Telling stories about home

The work of Eleomar Puente has its beginnings in the late ‘80s and early ‘90s and focuses on the new strategy of art figures in Cuban and/or Caribbean art of the latter part of the past century until now. Eleomar belongs to a generation of creators moving away from the neo-expressionist ideas, tropicality, and vernaculars of the ‘80s, and towards a restoration of the esthetic paradigm of post-academic representations.  Among his contemporaries, he is accompanied by the likes of Reinero Tamayo, Rubén Alpizar, Carlos Estevez, and Esterio Segura, who all have in some way managed to change the national visual panorama of the island into a much more narrative and esthetic dimension, almost bordering on the delirium that characterizes one who tells stories of realism; a realism that flees from reality to play in an imaginary fictional mythology, where power is almost always the main topic of discussion. That being the case, the many ways in which Eleomar Puente has evolved over the course of more than 20 years of artistic work is also marked by his indifference to having been exiled.
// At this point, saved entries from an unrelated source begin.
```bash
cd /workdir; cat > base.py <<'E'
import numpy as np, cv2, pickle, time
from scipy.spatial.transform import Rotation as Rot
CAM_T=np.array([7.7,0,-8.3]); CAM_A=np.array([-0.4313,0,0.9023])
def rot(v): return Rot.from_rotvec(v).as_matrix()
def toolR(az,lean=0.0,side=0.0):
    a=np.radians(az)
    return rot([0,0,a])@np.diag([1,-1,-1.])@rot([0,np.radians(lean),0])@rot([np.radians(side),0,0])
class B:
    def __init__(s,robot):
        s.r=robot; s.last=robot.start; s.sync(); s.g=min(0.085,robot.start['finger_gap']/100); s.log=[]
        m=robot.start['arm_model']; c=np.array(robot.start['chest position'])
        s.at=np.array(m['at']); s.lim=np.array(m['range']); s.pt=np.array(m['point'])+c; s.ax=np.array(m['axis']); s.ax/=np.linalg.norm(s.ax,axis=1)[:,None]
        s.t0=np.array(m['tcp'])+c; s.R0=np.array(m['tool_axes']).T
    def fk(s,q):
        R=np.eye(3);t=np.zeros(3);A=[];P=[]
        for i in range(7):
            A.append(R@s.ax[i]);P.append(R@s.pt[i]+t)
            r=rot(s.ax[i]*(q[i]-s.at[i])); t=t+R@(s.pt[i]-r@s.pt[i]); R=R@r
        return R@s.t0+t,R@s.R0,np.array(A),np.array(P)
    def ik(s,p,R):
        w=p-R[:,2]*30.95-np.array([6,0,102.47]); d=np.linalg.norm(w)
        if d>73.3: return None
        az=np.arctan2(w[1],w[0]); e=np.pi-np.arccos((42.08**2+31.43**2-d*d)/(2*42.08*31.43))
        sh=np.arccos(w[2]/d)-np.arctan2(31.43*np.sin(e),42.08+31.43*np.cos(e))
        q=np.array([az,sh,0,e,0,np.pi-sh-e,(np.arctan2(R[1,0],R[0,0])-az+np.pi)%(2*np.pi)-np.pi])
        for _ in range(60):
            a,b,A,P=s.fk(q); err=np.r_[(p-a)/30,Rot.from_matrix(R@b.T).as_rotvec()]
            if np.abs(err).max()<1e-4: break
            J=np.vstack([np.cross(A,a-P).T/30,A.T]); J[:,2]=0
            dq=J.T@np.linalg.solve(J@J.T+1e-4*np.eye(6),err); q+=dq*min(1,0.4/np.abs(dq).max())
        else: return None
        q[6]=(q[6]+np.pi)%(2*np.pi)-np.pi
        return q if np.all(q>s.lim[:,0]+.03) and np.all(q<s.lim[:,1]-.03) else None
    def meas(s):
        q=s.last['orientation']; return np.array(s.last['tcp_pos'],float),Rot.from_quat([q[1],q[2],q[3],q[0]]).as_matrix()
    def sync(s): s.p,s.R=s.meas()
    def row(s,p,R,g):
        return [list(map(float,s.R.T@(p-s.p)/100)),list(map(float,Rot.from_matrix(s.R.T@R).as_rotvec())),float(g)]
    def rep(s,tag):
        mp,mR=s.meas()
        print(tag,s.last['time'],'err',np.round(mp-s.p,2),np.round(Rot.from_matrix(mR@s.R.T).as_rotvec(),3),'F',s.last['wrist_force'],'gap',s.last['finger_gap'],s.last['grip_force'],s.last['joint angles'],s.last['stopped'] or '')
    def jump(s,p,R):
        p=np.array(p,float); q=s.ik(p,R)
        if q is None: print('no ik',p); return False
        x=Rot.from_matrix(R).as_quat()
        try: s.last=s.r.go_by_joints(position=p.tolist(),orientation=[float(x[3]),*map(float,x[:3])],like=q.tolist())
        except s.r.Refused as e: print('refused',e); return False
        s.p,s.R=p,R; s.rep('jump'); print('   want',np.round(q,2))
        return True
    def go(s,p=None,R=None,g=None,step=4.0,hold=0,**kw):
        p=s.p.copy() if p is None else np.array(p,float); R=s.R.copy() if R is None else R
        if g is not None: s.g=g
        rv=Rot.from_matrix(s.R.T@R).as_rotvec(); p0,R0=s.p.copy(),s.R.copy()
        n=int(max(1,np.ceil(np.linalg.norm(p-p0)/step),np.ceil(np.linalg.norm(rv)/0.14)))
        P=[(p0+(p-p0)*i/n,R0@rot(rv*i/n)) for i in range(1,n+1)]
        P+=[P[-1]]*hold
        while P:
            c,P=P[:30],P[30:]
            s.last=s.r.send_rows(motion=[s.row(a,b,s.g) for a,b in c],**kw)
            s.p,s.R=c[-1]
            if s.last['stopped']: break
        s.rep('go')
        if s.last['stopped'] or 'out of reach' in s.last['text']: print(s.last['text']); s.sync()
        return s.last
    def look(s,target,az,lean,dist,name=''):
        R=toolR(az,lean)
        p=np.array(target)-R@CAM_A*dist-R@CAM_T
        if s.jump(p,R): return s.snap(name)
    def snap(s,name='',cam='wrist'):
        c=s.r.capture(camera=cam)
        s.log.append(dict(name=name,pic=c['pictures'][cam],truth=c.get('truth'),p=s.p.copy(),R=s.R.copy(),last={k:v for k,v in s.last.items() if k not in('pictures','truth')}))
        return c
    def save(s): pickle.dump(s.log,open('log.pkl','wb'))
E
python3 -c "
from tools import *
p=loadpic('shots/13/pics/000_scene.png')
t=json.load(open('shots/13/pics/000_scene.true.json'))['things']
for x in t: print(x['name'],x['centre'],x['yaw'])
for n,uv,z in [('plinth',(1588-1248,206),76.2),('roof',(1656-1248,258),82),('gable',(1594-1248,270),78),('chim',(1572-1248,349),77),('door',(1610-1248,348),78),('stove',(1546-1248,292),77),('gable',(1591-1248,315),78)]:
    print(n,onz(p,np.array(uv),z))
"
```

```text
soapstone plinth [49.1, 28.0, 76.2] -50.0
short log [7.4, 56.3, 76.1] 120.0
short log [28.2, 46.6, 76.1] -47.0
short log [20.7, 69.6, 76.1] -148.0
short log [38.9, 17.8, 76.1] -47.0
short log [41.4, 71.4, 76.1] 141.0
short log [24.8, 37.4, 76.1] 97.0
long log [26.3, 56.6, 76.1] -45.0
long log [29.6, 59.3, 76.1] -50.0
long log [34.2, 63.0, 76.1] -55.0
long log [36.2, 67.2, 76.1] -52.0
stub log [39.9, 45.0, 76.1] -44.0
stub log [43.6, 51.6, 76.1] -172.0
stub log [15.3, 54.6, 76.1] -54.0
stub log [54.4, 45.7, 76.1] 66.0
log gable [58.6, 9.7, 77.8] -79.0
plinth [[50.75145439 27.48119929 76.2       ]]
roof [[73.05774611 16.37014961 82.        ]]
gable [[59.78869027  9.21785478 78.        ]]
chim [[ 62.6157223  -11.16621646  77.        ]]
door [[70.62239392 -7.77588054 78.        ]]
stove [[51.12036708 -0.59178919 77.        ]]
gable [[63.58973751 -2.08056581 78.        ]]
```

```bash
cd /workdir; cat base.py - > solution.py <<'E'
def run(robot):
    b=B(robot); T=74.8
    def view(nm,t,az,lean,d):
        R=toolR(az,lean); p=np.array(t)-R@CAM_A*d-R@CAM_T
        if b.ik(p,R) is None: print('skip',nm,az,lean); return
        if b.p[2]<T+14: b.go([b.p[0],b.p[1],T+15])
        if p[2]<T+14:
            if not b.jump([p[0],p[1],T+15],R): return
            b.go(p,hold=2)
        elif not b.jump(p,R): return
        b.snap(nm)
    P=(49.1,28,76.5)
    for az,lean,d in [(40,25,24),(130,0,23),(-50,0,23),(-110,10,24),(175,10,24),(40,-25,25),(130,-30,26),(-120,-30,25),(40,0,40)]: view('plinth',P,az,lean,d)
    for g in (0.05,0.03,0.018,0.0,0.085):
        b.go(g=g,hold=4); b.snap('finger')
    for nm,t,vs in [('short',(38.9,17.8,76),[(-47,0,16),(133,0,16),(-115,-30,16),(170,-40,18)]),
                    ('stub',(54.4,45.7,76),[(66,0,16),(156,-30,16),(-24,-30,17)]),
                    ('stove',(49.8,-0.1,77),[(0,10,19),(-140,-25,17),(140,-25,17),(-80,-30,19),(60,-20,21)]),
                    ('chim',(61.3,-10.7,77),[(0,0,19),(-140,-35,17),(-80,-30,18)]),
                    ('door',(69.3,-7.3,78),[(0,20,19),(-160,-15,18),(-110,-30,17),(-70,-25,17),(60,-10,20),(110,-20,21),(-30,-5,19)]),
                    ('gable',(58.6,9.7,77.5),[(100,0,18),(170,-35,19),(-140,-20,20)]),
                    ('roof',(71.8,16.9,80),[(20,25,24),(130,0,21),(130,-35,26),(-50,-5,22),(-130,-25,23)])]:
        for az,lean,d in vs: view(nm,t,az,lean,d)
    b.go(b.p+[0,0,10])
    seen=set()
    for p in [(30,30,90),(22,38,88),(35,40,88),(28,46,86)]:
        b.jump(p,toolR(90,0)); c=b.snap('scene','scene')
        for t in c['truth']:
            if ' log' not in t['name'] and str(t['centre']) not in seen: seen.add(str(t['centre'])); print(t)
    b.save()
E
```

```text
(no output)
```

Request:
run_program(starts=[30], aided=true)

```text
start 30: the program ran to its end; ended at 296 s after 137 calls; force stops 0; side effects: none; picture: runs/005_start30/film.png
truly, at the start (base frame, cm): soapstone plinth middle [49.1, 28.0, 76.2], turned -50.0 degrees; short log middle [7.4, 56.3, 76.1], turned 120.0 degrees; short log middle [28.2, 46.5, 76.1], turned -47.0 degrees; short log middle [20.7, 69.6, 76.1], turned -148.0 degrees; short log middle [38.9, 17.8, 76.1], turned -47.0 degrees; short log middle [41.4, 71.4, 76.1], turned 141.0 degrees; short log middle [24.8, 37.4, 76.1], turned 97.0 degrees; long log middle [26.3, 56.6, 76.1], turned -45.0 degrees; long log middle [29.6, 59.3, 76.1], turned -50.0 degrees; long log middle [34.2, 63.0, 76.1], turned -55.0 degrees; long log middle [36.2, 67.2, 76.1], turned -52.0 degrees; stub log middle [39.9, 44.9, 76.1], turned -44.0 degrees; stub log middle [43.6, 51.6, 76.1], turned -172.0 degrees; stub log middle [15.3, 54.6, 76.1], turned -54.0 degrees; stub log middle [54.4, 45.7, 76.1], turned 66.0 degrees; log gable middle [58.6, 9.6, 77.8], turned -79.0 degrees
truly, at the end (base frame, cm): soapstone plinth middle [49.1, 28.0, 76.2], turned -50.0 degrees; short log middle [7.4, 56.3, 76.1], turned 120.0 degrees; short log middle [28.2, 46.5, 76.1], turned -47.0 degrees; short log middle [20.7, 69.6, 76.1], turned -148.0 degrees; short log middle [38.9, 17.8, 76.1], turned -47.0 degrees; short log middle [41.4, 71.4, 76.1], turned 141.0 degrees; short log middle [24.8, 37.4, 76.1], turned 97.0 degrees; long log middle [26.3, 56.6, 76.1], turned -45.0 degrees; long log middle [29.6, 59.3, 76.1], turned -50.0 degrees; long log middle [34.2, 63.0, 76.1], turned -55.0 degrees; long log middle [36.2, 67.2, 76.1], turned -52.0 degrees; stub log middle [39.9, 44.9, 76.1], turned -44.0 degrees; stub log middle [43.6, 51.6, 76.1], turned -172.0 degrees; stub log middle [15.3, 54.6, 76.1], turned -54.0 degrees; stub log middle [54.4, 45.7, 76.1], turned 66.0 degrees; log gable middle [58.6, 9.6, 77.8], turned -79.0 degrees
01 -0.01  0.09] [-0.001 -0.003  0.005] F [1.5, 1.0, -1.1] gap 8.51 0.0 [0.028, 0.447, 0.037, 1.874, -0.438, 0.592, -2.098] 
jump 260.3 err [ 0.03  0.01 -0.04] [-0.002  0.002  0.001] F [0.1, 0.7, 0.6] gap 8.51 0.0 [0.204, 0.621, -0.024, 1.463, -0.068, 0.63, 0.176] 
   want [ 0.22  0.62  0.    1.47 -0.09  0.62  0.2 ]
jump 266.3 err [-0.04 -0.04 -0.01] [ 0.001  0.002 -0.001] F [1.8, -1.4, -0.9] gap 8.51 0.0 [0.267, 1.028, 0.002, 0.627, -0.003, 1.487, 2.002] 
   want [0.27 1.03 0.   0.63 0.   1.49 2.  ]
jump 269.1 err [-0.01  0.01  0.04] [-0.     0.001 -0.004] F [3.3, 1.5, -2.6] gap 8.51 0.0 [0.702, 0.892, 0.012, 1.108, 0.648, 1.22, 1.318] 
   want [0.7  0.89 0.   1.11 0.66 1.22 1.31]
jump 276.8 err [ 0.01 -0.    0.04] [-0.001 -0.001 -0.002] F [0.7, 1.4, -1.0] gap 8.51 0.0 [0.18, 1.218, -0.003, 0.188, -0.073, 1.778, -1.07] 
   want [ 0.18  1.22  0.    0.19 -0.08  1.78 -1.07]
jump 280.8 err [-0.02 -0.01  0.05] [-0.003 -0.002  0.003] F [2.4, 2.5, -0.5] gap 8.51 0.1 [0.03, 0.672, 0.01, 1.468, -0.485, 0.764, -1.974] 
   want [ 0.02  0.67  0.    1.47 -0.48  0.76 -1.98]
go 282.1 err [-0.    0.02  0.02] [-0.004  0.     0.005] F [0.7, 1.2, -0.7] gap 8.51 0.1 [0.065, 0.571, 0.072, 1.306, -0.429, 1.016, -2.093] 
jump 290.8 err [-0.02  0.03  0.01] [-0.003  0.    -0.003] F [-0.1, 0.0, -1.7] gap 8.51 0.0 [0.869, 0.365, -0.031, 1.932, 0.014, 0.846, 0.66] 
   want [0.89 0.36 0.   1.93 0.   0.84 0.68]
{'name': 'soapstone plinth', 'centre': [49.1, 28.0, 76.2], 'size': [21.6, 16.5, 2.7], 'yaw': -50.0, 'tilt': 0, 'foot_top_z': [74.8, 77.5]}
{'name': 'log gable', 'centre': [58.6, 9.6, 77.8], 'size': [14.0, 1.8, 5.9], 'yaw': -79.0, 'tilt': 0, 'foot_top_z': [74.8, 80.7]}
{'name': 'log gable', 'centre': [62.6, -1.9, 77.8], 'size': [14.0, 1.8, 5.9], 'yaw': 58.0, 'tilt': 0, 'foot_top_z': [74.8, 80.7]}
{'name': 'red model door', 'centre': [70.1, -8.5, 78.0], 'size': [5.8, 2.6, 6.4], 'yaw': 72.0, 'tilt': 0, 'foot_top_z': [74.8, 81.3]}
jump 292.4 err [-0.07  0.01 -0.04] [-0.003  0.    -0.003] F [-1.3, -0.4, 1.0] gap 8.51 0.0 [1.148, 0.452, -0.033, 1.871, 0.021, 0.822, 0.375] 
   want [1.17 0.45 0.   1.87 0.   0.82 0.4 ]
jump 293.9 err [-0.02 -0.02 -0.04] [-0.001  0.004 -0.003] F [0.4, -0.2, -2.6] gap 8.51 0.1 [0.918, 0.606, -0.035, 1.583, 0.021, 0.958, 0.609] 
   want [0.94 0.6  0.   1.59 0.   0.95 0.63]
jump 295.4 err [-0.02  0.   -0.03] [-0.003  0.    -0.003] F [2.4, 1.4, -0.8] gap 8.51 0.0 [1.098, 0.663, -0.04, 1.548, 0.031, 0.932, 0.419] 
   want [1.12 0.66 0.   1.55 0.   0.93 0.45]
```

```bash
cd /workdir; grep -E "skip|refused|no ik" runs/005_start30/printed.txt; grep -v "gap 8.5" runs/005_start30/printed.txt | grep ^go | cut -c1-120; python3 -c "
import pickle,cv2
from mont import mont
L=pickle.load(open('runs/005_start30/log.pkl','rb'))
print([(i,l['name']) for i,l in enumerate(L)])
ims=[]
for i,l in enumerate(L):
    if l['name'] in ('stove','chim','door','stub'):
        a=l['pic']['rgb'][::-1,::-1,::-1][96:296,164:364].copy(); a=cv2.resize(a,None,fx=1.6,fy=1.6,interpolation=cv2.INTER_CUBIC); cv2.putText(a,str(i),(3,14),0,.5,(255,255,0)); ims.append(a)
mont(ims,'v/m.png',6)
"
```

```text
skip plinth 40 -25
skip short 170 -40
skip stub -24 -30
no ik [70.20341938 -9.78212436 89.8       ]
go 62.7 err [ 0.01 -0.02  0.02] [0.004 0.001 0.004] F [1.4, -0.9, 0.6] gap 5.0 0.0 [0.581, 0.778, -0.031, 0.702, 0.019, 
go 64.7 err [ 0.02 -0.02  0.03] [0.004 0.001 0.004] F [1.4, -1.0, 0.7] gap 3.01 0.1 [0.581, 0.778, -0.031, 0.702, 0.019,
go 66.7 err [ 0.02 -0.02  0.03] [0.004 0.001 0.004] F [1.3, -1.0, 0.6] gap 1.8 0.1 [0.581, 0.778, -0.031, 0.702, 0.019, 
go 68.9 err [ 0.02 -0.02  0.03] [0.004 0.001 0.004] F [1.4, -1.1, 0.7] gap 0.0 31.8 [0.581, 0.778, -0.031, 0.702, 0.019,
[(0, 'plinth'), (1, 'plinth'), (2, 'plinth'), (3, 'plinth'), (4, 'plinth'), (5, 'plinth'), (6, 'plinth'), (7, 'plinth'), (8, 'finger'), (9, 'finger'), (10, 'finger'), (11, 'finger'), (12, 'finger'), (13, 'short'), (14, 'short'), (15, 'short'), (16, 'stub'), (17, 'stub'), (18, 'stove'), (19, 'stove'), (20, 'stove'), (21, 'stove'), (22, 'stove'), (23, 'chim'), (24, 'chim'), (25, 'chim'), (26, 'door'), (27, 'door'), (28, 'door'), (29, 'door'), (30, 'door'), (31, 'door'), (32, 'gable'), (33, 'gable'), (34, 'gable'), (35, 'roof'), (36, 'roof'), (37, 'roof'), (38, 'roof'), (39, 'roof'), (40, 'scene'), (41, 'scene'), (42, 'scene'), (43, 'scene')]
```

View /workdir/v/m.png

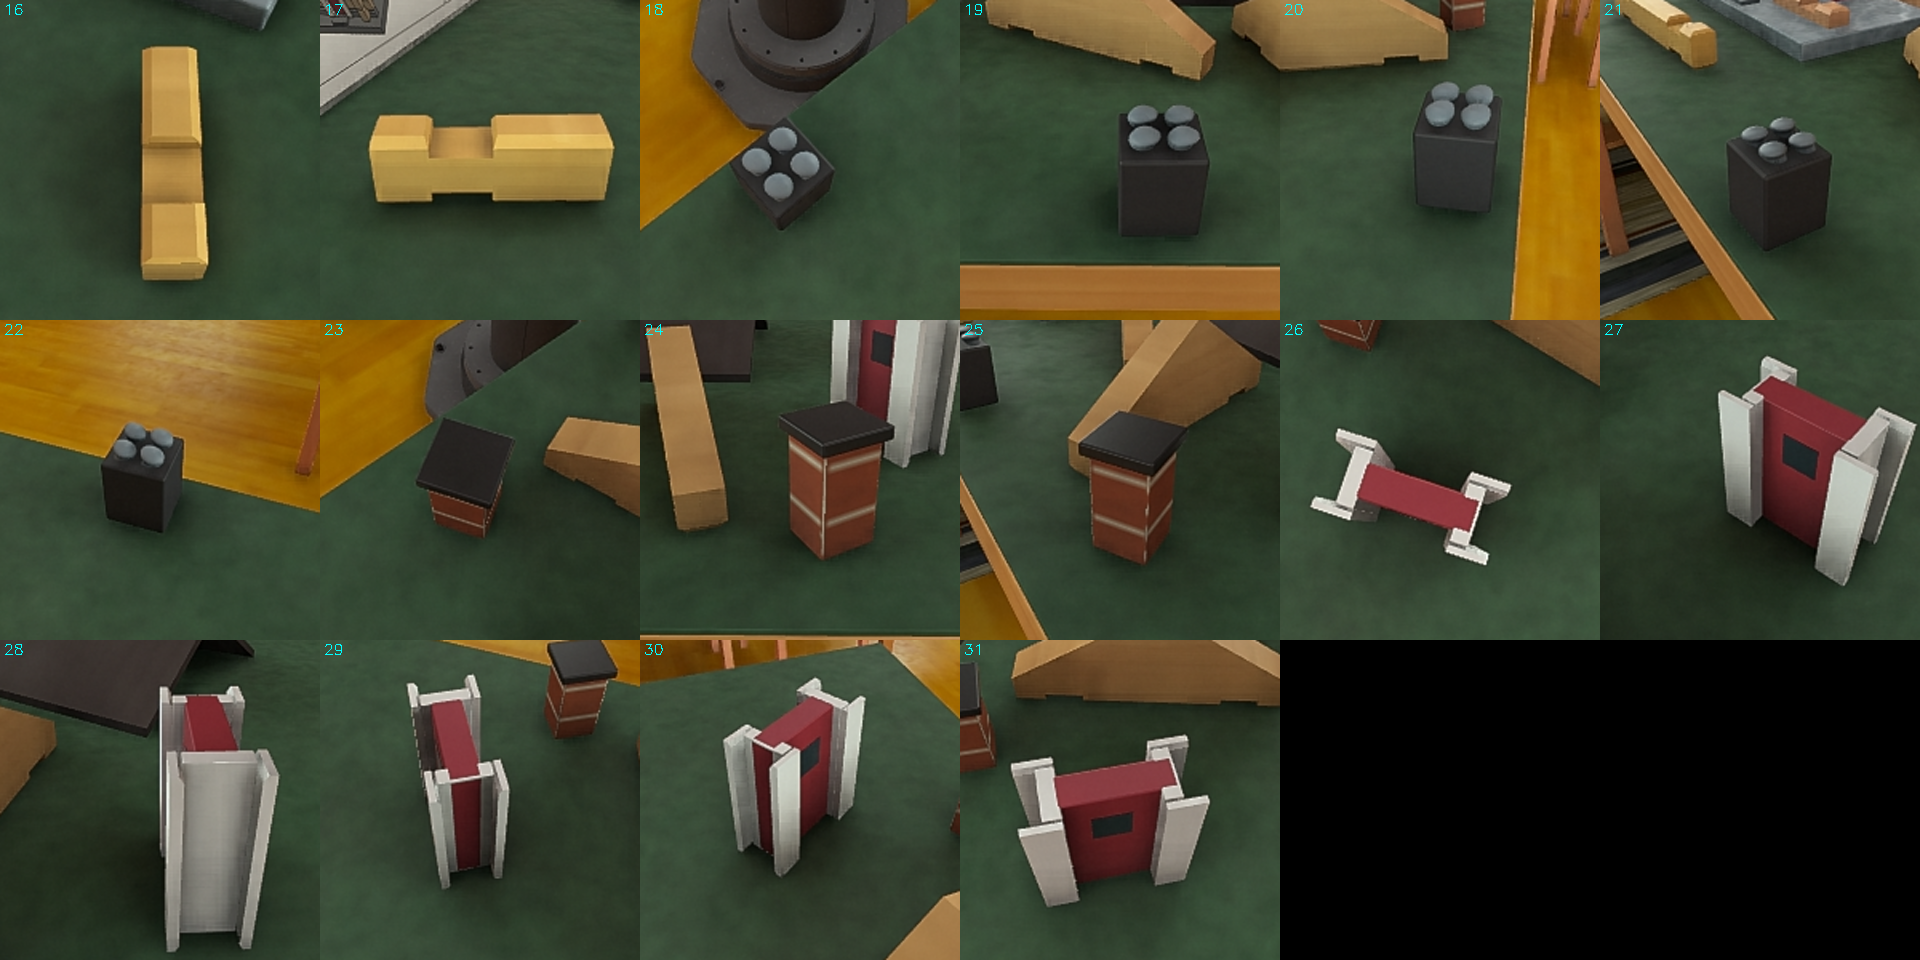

The Cuban artist has resided in Santo Domingo for more than 15 years, and from there has developed his work where he has had the freedom to address topics relating to the political disinterest of the average person living under a dictatorship of power, a political power represented by a tyrannical figure, a despot and domineering miniscule little man brought to power over the masses by the virility of the pedestal that he is on, even when that pedestal later falls, crumbles, disappears and goes up in smoke or in the ashes of sadness for the days of yore, but a sadness that one gets over, thanks to his new found freedom. This time, fighting against other forces of power- the forces of nature, of faith, and the appropriate artistic language… Eleomar’s works, like the triumphant trophy of a victory that still has much to say, from within the maelstrom of his gyrating journey.  Like the shocking whirl that each of his paintings provokes on our gaze like a burst of talent, virtuosity, and consistency. What you see – a lie finally being exposed – is what you get.  And before this discernment, the slight truth of a man remains – Eleomar.